トロロッソ・ホンダSTR13は元々低速コーナーが速く、アウトドローモ・エルマノス・ロドリゲスは見た目以上に低速コーナーが多いためこれがマッチした。さらに、空気が薄くどのチームもマキシマムダウンフォースの空力パッケージで走るだけに、STR13が抱える不利のひとつである空力効率の悪さ、つまりドラッグの大きさもいつもよりは小さくなる。

「コース特性自体は僕らのマシンに合っていると思う。いくつかのビッグブレーキングがあり、低速コーナーも多い。ロードラッグで空力効率がそれほど求められないということもある。エンジニアたちが高地に対してしっかりと対応できれば、コンペティティブな走りができるんだ」

 そう語っていたブレンドン・ハートレーは、グリッド降格ペナルティを受ける必要がなく、メキシコGP初日から常にトップ10圏内につけてみせた。

 第17戦日本GPからメカニカル面に手を加え、車体のレイク(前傾角)セッティングを改善し空力パフォーマンスを安定させるべく努力してきたこともあるが、トロロッソが完成させた新型空力パーツの効果も大きかった。フロントウイングの翼端板、ポッドフィン、フロアに手を加えてきた。

 アメリカGPではガスリー車に装着して試したが「メリットもデメリットも無いような感じ」(ガスリー)だった。しかしデータを分析しセットアップを手直しすることでメキシコGPではこれを装着したハートレー車が見違えるような走りを見せるようになった。

 シミュレーション上では0.05秒ほどの効果しか想定していなかったというが、STR13の弱点であった切り返しで車体に当たる風向きが変わる際のダウンフォース量変化の過敏さがスムーズになり、ドライバーがより安心して限界まで攻められるようになったことでそれ以上の効果をもたらすことになった。

「今回のアップデートはコーナーの入口や出口が前後のコーナーと繋がっているようなところでのリヤのダウンフォース量や空力バランス変化に効果を発揮するようなものだ。コーナリング中のマシンバランスの変化が、まさに僕がシーズンを通してずっとチームに改善を要求してきたことだったんだ。それによって僕は気持ち良く走ることができるようになったし、それがタイムシートの結果にも表われている」(ハートレー)

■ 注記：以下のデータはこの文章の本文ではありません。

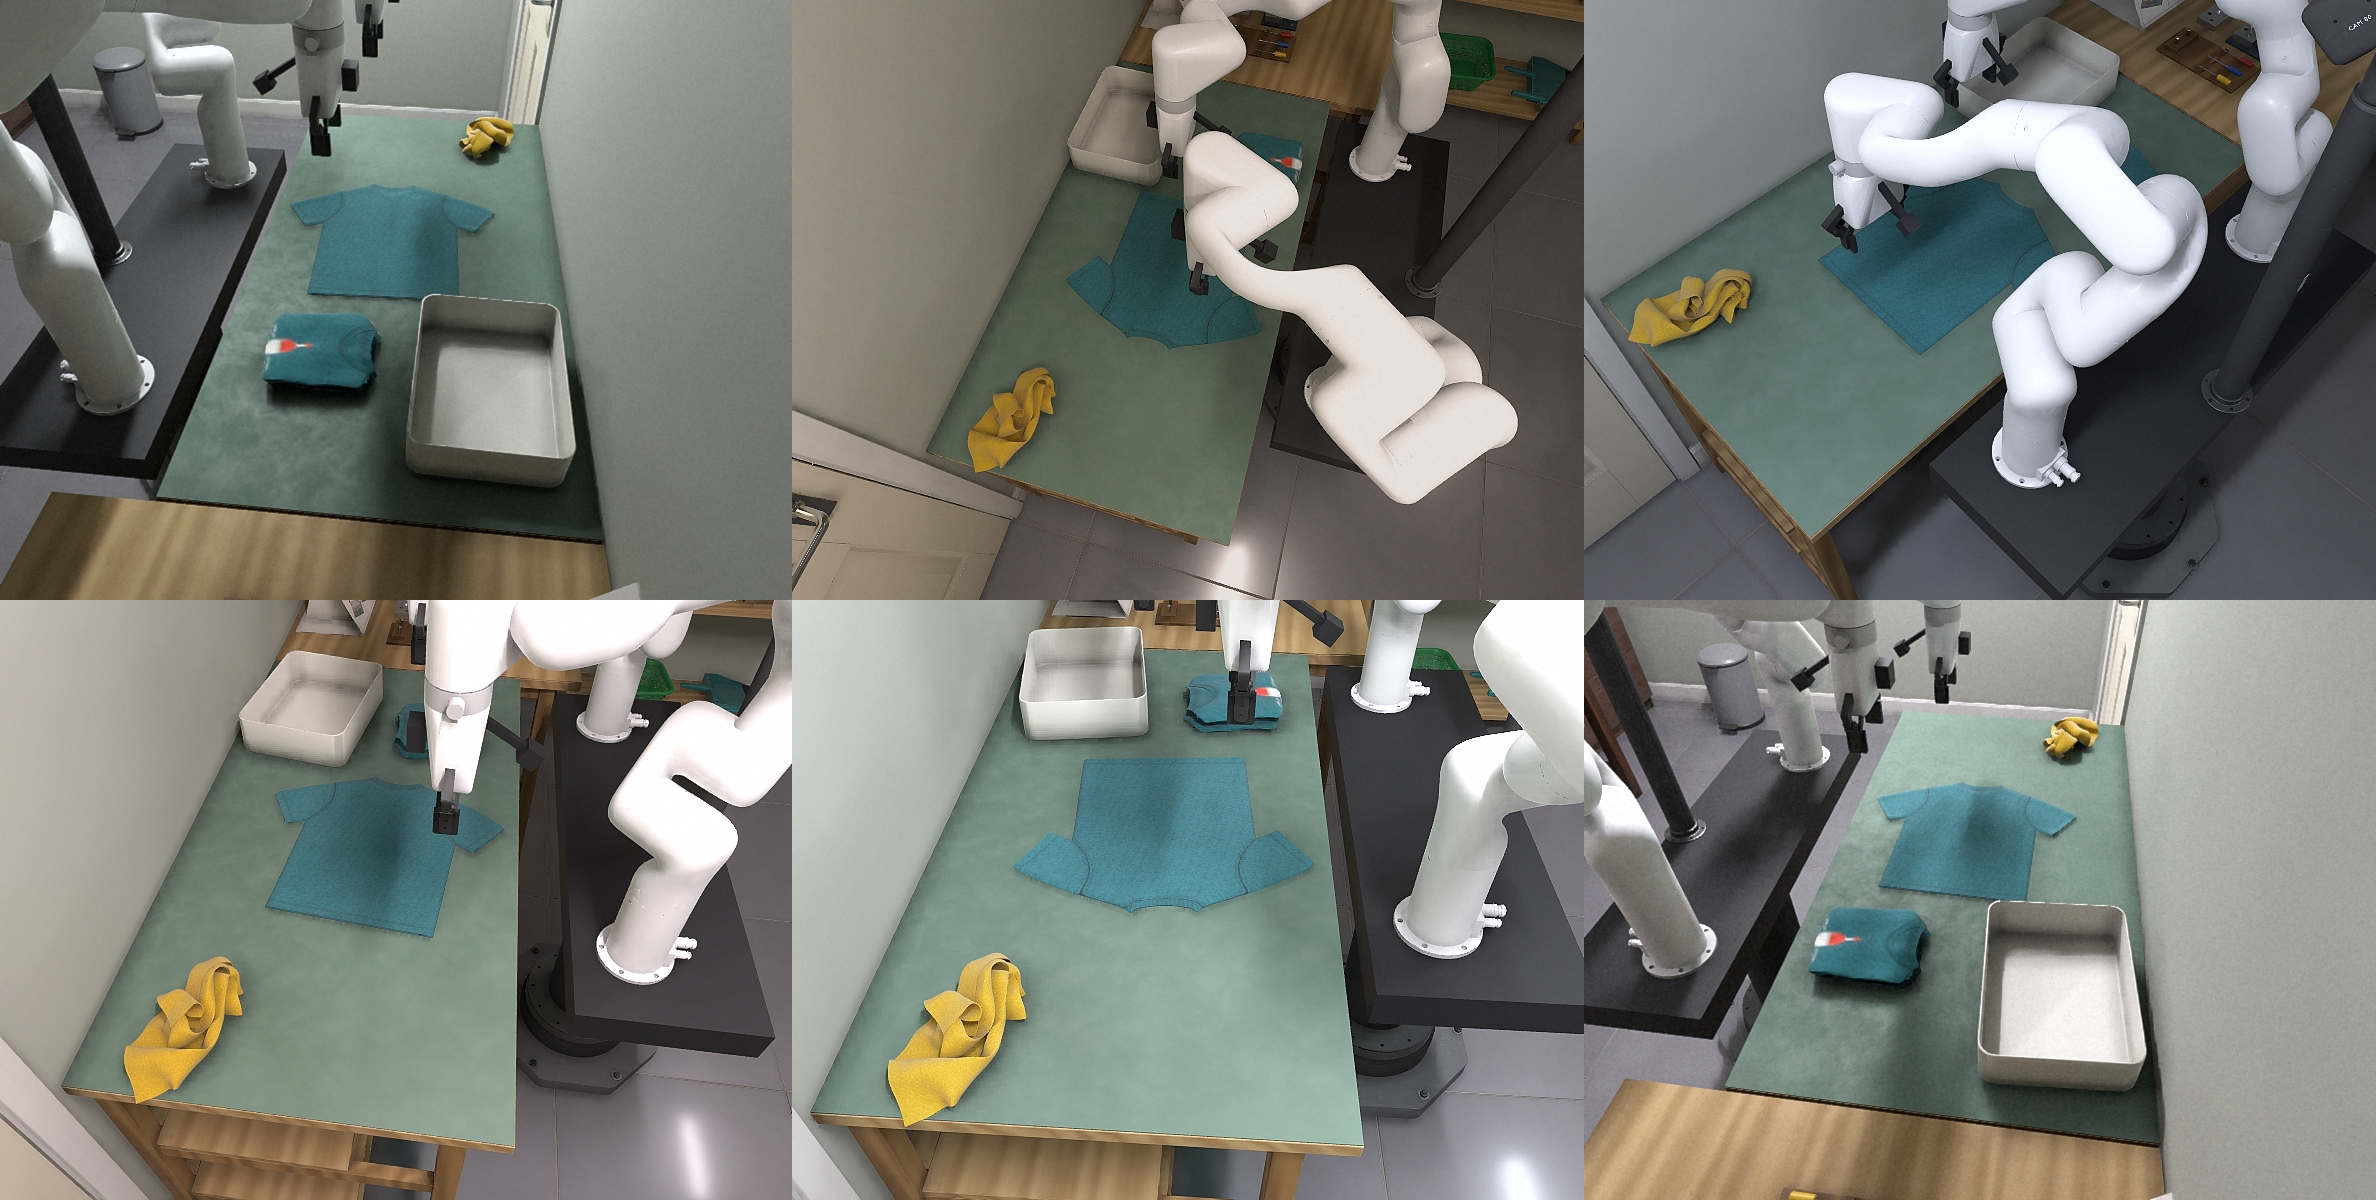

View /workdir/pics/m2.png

 Q3進出、つまりトップ10を窺う実力はあるとチームはみていた。

 しかしハートレーはQ2のアタックラップで細かなミスを繰り返し、それを取り戻そうとしてターン12で攻めすぎてロックアップしてしまい、予選14番手に終わってしまった。

「Q1は2ランして10番手でとても上手くいったし、実際のところ今日の僕らの実力はその辺りだったと思う。Q2では新品のハイパーソフトタイヤが1セットしかなくて1回目のランは中古で走らなければならなかった。つまりQ2最後の1ショットしかなかったんだ。最終セクターで何台もマシンが繋がって渋滞していたから、タイヤ温度が充分でないままアタックラップのセクター1を走らなければならなかった。それでもQ3に行ける速さはあったと思うけど、いくつか小さなミスもあったから、最終セクターではかなりプッシュしたんだ。ターン12でフロントブレーキをロックさせてしまってその次の2つのコーナーはかなり妥協を強いられてタイムを失ってしまった」

2018年F1第19戦メキシコGP ブレンドン・ハートレー
2018年F1第19戦メキシコGP ブレンドン・ハートレー

 そして決勝でもハートレーは、スタート直後にロックアップしてフラットスポットを作ってしまい、1周目にピットインを余儀なくされた。